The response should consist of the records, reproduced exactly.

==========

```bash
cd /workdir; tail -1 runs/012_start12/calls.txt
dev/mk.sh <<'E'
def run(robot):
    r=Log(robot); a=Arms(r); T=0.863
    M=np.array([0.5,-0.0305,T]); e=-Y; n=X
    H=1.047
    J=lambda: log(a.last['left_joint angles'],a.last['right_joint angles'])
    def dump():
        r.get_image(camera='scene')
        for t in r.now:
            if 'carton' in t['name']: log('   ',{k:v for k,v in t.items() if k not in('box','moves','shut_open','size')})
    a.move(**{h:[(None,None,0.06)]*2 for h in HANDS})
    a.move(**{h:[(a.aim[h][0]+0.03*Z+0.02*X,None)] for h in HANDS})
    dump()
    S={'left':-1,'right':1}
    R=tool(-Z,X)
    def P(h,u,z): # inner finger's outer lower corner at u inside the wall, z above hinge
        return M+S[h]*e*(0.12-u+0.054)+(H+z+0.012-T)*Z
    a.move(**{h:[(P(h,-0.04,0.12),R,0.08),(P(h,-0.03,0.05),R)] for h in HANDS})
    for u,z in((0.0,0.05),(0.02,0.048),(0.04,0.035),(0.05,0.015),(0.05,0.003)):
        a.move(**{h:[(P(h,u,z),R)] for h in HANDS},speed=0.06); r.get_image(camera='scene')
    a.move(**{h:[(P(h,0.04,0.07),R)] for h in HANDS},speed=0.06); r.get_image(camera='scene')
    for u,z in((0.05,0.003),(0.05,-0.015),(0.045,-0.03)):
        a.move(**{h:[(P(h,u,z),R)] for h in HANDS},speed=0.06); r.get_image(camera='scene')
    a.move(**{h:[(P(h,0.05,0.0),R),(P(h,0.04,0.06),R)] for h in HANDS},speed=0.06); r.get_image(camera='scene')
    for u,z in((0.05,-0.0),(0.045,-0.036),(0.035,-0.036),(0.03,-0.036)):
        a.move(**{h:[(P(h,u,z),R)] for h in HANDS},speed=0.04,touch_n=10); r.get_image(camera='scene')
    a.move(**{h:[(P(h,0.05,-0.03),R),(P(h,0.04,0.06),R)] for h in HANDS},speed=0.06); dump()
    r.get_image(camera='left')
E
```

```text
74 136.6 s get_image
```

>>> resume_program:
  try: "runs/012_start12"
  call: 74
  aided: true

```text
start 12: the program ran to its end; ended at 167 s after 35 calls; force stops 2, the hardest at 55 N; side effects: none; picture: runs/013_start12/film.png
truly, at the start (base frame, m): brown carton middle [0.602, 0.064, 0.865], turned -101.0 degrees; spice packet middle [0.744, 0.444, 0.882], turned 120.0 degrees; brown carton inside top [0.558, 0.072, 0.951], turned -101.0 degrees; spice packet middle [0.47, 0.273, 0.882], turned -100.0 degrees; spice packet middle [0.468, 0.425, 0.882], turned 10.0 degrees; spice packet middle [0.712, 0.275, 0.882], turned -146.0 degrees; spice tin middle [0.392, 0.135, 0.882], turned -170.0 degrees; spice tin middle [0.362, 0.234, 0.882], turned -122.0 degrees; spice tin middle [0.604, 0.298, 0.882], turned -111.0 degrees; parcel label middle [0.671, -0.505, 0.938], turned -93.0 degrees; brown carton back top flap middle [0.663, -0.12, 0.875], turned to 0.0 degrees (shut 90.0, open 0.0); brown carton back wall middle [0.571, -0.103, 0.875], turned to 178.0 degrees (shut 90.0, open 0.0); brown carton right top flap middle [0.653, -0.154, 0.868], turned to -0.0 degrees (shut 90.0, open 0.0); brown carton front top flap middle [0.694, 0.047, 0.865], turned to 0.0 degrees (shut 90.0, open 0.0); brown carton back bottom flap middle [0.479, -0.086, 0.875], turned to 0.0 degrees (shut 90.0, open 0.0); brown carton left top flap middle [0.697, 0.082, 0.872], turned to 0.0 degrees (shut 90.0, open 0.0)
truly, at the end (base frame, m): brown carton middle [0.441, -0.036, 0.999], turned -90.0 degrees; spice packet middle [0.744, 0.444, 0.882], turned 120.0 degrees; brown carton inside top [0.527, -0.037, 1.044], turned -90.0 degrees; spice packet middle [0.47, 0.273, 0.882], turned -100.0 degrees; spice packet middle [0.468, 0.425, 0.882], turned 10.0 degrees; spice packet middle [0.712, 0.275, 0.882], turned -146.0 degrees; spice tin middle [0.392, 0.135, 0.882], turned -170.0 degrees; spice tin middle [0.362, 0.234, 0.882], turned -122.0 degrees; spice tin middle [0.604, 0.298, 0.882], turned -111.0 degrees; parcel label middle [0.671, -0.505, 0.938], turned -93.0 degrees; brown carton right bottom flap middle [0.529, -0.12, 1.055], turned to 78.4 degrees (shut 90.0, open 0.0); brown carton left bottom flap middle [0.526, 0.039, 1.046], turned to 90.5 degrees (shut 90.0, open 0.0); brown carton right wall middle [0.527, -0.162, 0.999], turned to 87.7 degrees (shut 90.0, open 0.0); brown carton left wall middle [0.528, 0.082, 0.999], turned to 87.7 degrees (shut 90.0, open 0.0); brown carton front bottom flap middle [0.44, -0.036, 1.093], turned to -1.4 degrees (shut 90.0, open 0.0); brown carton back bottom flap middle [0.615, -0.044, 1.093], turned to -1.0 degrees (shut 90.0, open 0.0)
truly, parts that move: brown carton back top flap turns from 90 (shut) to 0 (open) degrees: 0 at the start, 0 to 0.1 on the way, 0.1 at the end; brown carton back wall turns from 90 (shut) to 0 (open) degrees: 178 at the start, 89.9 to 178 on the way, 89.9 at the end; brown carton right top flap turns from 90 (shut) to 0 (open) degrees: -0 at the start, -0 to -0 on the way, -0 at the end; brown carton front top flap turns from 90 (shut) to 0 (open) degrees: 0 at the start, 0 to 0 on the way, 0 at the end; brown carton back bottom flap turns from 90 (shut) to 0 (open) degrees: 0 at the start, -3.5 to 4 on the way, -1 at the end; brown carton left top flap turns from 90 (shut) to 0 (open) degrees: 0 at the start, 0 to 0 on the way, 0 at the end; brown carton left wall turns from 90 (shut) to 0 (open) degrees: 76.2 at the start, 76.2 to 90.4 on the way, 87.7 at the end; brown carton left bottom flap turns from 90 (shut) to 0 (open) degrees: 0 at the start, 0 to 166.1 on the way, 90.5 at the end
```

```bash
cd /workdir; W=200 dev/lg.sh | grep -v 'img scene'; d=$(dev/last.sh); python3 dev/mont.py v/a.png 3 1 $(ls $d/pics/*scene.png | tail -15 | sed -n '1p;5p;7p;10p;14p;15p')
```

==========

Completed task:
```bash
cd /workdir; tail -1 runs/012_start12/calls.txt
dev/mk.sh <<'E'
def run(robot):
    r=Log(robot); a=Arms(r); T=0.863
    M=np.array([0.5,-0.0305,T]); e=-Y; n=X
    H=1.047
    J=lambda: log(a.last['left_joint angles'],a.last['right_joint angles'])
    def dump():
        r.get_image(camera='scene')
        for t in r.now:
            if 'carton' in t['name']: log('   ',{k:v for k,v in t.items() if k not in('box','moves','shut_open','size')})
    a.move(**{h:[(None,None,0.06)]*2 for h in HANDS})
    a.move(**{h:[(a.aim[h][0]+0.03*Z+0.02*X,None)] for h in HANDS})
    dump()
    S={'left':-1,'right':1}
    R=tool(-Z,X)
    def P(h,u,z): # inner finger's outer lower corner at u inside the wall, z above hinge
        return M+S[h]*e*(0.12-u+0.054)+(H+z+0.012-T)*Z
    a.move(**{h:[(P(h,-0.04,0.12),R,0.08),(P(h,-0.03,0.05),R)] for h in HANDS})
    for u,z in((0.0,0.05),(0.02,0.048),(0.04,0.035),(0.05,0.015),(0.05,0.003)):
        a.move(**{h:[(P(h,u,z),R)] for h in HANDS},speed=0.06); r.get_image(camera='scene')
    a.move(**{h:[(P(h,0.04,0.07),R)] for h in HANDS},speed=0.06); r.get_image(camera='scene')
    for u,z in((0.05,0.003),(0.05,-0.015),(0.045,-0.03)):
        a.move(**{h:[(P(h,u,z),R)] for h in HANDS},speed=0.06); r.get_image(camera='scene')
    a.move(**{h:[(P(h,0.05,0.0),R),(P(h,0.04,0.06),R)] for h in HANDS},speed=0.06); r.get_image(camera='scene')
    for u,z in((0.05,-0.0),(0.045,-0.036),(0.035,-0.036),(0.03,-0.036)):
        a.move(**{h:[(P(h,u,z),R)] for h in HANDS},speed=0.04,touch_n=10); r.get_image(camera='scene')
    a.move(**{h:[(P(h,0.05,-0.03),R),(P(h,0.04,0.06),R)] for h in HANDS},speed=0.06); dump()
    r.get_image(camera='left')
E
```

```text
74 136.6 s get_image
```

>>> resume_program:
  try: "runs/012_start12"
  call: 74
  aided: true

```text
start 12: the program ran to its end; ended at 167 s after 35 calls; force stops 2, the hardest at 55 N; side effects: none; picture: runs/013_start12/film.png
truly, at the start (base frame, m): brown carton middle [0.602, 0.064, 0.865], turned -101.0 degrees; spice packet middle [0.744, 0.444, 0.882], turned 120.0 degrees; brown carton inside top [0.558, 0.072, 0.951], turned -101.0 degrees; spice packet middle [0.47, 0.273, 0.882], turned -100.0 degrees; spice packet middle [0.468, 0.425, 0.882], turned 10.0 degrees; spice packet middle [0.712, 0.275, 0.882], turned -146.0 degrees; spice tin middle [0.392, 0.135, 0.882], turned -170.0 degrees; spice tin middle [0.362, 0.234, 0.882], turned -122.0 degrees; spice tin middle [0.604, 0.298, 0.882], turned -111.0 degrees; parcel label middle [0.671, -0.505, 0.938], turned -93.0 degrees; brown carton back top flap middle [0.663, -0.12, 0.875], turned to 0.0 degrees (shut 90.0, open 0.0); brown carton back wall middle [0.571, -0.103, 0.875], turned to 178.0 degrees (shut 90.0, open 0.0); brown carton right top flap middle [0.653, -0.154, 0.868], turned to -0.0 degrees (shut 90.0, open 0.0); brown carton front top flap middle [0.694, 0.047, 0.865], turned to 0.0 degrees (shut 90.0, open 0.0); brown carton back bottom flap middle [0.479, -0.086, 0.875], turned to 0.0 degrees (shut 90.0, open 0.0); brown carton left top flap middle [0.697, 0.082, 0.872], turned to 0.0 degrees (shut 90.0, open 0.0)
truly, at the end (base frame, m): brown carton middle [0.441, -0.036, 0.999], turned -90.0 degrees; spice packet middle [0.744, 0.444, 0.882], turned 120.0 degrees; brown carton inside top [0.527, -0.037, 1.044], turned -90.0 degrees; spice packet middle [0.47, 0.273, 0.882], turned -100.0 degrees; spice packet middle [0.468, 0.425, 0.882], turned 10.0 degrees; spice packet middle [0.712, 0.275, 0.882], turned -146.0 degrees; spice tin middle [0.392, 0.135, 0.882], turned -170.0 degrees; spice tin middle [0.362, 0.234, 0.882], turned -122.0 degrees; spice tin middle [0.604, 0.298, 0.882], turned -111.0 degrees; parcel label middle [0.671, -0.505, 0.938], turned -93.0 degrees; brown carton right bottom flap middle [0.529, -0.12, 1.055], turned to 78.4 degrees (shut 90.0, open 0.0); brown carton left bottom flap middle [0.526, 0.039, 1.046], turned to 90.5 degrees (shut 90.0, open 0.0); brown carton right wall middle [0.527, -0.162, 0.999], turned to 87.7 degrees (shut 90.0, open 0.0); brown carton left wall middle [0.528, 0.082, 0.999], turned to 87.7 degrees (shut 90.0, open 0.0); brown carton front bottom flap middle [0.44, -0.036, 1.093], turned to -1.4 degrees (shut 90.0, open 0.0); brown carton back bottom flap middle [0.615, -0.044, 1.093], turned to -1.0 degrees (shut 90.0, open 0.0)
truly, parts that move: brown carton back top flap turns from 90 (shut) to 0 (open) degrees: 0 at the start, 0 to 0.1 on the way, 0.1 at the end; brown carton back wall turns from 90 (shut) to 0 (open) degrees: 178 at the start, 89.9 to 178 on the way, 89.9 at the end; brown carton right top flap turns from 90 (shut) to 0 (open) degrees: -0 at the start, -0 to -0 on the way, -0 at the end; brown carton front top flap turns from 90 (shut) to 0 (open) degrees: 0 at the start, 0 to 0 on the way, 0 at the end; brown carton back bottom flap turns from 90 (shut) to 0 (open) degrees: 0 at the start, -3.5 to 4 on the way, -1 at the end; brown carton left top flap turns from 90 (shut) to 0 (open) degrees: 0 at the start, 0 to 0 on the way, 0 at the end; brown carton left wall turns from 90 (shut) to 0 (open) degrees: 76.2 at the start, 76.2 to 90.4 on the way, 87.7 at the end; brown carton left bottom flap turns from 90 (shut) to 0 (open) degrees: 0 at the start, 0 to 166.1 on the way, 90.5 at the end
```

```bash
cd /workdir; W=200 dev/lg.sh | grep -v 'img scene'; d=$(dev/last.sh); python3 dev/mont.py v/a.png 3 1 $(ls $d/pics/*scene.png | tail -15 | sed -n '1p;5p;7p;10p;14p;15p')
```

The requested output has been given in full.